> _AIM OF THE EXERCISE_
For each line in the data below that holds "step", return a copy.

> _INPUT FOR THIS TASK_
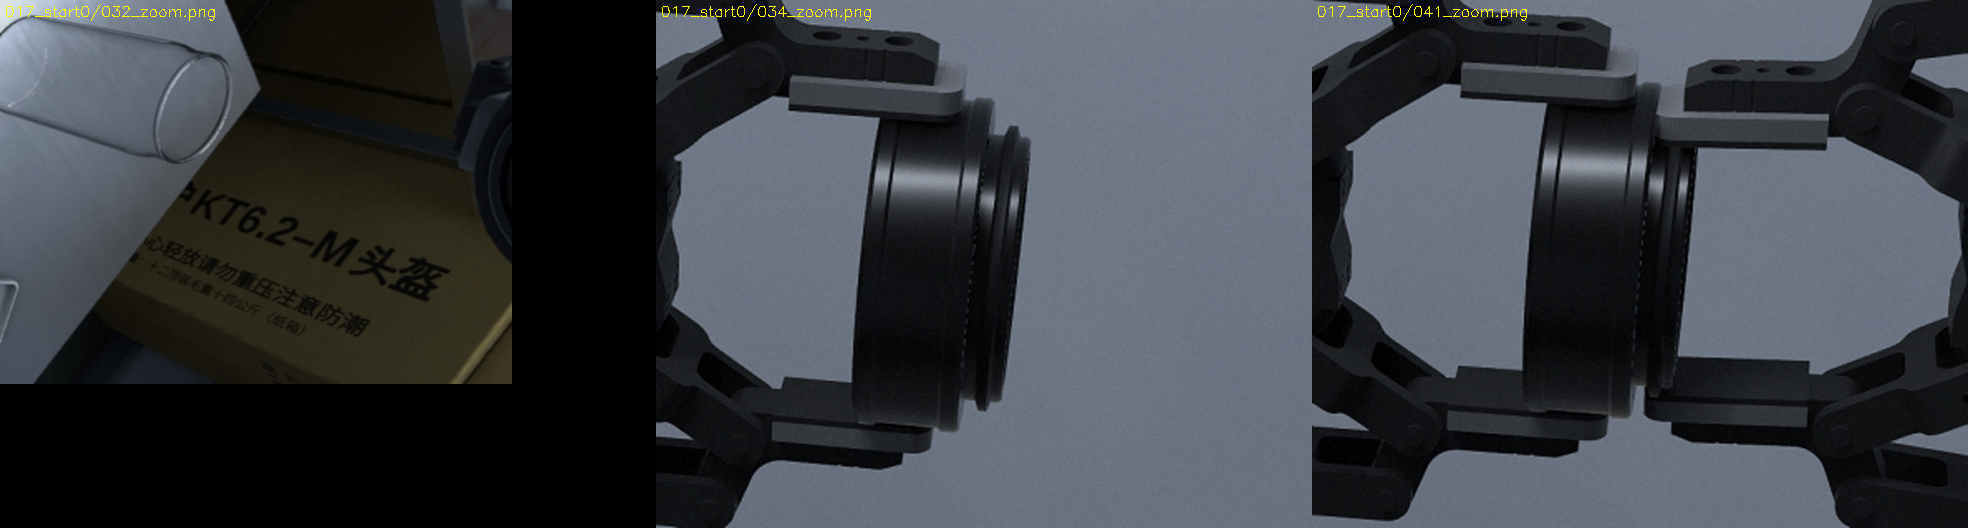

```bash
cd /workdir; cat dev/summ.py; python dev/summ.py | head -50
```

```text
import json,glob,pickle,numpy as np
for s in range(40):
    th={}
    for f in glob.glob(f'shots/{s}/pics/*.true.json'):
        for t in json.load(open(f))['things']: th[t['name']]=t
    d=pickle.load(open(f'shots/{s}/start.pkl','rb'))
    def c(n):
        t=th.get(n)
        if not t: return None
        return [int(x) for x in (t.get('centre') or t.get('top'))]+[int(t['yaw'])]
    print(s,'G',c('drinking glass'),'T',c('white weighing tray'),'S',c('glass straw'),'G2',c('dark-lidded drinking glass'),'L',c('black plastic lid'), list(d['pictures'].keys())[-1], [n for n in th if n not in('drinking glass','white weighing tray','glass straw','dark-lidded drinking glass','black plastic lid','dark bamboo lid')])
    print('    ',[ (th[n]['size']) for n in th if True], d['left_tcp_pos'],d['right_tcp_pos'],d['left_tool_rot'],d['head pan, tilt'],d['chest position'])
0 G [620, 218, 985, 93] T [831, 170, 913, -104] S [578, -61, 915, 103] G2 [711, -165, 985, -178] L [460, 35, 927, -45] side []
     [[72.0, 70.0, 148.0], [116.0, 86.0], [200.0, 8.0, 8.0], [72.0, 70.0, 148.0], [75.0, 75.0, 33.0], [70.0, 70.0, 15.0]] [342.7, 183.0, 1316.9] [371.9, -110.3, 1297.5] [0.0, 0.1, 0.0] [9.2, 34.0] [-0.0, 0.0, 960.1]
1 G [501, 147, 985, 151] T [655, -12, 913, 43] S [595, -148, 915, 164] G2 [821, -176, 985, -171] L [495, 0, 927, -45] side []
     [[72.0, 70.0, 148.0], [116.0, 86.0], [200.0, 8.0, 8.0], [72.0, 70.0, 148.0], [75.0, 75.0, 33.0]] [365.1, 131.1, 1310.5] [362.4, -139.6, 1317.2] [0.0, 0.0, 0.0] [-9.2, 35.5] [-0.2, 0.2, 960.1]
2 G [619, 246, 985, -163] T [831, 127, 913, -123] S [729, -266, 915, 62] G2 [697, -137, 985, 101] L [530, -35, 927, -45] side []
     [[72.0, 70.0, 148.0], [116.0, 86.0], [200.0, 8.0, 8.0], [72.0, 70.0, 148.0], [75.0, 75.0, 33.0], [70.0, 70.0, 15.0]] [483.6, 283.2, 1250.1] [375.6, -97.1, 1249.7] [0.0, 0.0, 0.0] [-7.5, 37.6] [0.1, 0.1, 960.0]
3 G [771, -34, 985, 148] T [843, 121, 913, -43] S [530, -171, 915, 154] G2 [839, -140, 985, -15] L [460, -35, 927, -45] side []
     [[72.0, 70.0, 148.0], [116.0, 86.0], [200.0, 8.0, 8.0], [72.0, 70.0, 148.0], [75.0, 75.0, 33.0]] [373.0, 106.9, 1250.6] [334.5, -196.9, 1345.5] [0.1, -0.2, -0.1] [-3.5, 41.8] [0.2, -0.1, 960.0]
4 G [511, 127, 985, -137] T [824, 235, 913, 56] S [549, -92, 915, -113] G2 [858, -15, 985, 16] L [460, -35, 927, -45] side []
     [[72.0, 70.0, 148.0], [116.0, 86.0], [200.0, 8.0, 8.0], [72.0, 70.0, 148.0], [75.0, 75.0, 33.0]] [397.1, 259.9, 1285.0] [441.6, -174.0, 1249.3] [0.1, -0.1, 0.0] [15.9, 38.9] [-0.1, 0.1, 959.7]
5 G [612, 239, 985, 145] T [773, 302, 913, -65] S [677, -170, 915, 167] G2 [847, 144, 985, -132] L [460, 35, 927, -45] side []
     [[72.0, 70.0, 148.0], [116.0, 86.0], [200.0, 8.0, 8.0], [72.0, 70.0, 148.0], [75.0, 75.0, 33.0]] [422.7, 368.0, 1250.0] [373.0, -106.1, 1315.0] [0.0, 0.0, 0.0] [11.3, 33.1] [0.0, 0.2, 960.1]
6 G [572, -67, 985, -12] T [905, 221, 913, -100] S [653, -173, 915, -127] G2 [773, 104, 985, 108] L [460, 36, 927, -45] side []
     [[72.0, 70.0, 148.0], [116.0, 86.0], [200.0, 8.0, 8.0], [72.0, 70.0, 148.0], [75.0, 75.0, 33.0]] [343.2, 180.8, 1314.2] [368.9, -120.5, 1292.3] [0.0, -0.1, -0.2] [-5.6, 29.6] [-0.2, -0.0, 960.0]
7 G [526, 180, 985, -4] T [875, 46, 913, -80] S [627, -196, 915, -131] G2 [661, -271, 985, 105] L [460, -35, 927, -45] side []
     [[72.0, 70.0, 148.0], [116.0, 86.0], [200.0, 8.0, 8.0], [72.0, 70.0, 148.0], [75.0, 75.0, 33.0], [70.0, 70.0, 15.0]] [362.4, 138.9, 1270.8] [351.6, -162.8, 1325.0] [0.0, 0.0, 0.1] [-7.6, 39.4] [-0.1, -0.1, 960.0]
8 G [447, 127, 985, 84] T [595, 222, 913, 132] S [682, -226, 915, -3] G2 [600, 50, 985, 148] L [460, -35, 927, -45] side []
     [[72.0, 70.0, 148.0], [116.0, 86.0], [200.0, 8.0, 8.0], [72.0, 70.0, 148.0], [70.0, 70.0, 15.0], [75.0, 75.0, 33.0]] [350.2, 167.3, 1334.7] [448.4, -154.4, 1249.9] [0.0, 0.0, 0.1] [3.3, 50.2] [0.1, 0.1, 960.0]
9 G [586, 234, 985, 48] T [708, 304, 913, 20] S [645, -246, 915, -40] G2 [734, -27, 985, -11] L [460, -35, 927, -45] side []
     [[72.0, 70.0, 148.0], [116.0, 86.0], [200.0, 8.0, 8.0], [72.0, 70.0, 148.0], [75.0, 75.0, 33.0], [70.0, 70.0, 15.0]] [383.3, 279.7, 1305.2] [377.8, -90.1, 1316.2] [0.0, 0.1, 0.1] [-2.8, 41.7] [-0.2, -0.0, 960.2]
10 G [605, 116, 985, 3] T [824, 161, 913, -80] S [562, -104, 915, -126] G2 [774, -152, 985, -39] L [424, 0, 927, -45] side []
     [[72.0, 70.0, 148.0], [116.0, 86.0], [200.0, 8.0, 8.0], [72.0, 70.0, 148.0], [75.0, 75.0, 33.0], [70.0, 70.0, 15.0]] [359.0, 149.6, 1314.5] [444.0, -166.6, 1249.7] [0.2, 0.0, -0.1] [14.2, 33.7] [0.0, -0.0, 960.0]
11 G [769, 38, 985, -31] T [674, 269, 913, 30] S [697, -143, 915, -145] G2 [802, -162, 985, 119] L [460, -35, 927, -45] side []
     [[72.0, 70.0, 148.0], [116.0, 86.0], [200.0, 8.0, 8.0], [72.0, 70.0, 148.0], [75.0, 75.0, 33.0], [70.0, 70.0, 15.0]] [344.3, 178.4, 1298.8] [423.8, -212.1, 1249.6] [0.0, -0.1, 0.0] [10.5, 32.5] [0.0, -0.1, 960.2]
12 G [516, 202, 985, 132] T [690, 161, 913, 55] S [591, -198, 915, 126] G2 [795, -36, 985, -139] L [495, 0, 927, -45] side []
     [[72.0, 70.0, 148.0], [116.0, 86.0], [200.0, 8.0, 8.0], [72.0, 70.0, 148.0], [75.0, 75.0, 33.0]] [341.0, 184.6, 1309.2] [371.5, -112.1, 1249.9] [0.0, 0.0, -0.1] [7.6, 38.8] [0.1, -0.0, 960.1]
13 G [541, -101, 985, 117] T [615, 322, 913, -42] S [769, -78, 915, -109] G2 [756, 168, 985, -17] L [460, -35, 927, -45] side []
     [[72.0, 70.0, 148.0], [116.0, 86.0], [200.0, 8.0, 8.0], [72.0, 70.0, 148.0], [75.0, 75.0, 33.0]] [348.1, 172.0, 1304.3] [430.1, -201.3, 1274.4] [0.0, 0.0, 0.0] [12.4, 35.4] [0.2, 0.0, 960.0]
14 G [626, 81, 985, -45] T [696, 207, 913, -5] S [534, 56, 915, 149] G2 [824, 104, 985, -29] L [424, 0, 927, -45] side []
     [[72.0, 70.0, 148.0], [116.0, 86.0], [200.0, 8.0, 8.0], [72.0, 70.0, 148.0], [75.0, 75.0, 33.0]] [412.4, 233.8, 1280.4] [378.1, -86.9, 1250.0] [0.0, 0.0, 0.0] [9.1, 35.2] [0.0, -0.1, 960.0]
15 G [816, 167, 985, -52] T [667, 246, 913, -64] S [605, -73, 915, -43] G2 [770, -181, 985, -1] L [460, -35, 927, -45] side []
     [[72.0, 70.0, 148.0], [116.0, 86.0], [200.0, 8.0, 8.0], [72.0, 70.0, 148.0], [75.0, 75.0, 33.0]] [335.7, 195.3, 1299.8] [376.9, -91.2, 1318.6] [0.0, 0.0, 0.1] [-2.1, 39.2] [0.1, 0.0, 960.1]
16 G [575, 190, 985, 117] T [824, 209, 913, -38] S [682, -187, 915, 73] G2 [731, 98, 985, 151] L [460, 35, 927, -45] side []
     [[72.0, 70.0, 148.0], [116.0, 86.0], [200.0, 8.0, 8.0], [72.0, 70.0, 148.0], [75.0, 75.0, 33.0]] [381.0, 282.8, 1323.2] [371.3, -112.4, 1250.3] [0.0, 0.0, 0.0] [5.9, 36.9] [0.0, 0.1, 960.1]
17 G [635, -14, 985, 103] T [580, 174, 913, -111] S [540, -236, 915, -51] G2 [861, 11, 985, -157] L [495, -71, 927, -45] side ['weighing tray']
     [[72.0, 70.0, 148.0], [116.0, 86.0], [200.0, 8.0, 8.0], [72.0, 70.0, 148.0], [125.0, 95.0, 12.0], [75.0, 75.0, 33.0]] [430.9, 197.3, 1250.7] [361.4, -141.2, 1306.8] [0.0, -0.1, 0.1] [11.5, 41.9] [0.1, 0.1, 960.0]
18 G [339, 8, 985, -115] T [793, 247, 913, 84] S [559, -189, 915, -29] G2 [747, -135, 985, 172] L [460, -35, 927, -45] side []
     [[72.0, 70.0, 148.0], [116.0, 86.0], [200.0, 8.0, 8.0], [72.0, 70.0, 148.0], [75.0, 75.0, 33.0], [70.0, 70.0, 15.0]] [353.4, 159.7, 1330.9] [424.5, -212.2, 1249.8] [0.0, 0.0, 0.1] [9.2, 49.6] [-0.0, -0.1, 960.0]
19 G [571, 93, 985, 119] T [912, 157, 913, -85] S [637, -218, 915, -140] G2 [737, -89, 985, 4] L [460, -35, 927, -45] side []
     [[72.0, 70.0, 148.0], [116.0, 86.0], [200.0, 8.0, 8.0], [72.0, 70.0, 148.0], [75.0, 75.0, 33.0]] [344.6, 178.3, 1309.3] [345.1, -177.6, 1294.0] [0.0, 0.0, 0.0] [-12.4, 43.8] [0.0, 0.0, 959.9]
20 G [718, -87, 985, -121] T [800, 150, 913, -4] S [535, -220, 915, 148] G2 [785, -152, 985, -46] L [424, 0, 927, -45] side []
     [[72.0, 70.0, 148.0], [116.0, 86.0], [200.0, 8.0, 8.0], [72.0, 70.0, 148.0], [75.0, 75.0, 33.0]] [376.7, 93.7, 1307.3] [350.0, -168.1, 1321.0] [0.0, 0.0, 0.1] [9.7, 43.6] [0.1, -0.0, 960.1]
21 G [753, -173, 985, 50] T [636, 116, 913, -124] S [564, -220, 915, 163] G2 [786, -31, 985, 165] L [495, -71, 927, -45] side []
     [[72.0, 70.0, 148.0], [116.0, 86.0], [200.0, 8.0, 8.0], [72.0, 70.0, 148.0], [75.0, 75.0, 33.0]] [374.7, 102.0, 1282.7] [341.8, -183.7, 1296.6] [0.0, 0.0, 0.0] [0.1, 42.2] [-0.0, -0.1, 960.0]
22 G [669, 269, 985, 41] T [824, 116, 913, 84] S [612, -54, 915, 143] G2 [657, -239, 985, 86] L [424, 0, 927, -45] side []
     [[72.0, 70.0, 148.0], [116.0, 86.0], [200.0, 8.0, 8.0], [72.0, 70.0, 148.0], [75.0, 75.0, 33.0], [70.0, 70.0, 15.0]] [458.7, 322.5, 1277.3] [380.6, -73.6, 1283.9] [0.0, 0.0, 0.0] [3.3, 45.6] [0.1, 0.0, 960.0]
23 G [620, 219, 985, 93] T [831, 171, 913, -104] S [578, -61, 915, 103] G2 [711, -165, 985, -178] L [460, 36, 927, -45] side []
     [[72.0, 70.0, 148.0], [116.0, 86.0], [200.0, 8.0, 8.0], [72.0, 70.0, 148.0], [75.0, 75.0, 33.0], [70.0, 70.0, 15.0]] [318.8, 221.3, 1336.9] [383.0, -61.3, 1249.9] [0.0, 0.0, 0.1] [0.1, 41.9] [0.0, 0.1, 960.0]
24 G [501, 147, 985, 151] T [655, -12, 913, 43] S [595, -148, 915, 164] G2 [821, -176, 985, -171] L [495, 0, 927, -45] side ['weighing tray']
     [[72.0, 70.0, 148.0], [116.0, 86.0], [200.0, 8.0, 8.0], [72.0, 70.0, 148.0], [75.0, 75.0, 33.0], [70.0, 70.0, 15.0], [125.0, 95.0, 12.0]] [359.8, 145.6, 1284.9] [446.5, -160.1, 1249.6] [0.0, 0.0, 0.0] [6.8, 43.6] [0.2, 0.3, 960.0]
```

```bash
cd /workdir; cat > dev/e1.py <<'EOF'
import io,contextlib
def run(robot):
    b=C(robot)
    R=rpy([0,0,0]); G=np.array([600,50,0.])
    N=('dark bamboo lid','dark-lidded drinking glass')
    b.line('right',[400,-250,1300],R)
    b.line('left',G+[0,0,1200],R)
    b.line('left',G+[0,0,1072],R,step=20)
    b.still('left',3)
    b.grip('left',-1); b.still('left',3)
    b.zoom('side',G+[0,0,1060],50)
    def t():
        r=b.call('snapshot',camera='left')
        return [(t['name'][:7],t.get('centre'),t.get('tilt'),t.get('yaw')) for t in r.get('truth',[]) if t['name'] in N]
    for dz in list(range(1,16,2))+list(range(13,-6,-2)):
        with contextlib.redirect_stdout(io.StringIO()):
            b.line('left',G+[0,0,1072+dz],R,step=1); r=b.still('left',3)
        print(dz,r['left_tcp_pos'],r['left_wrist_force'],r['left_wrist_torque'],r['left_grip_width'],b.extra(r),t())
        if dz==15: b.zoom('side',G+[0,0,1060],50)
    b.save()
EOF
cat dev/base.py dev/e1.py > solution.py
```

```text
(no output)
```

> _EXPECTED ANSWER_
    b.line('left',G+[0,0,1072],R,step=20)
            b.line('left',G+[0,0,1072+dz],R,step=1); r=b.still('left',3)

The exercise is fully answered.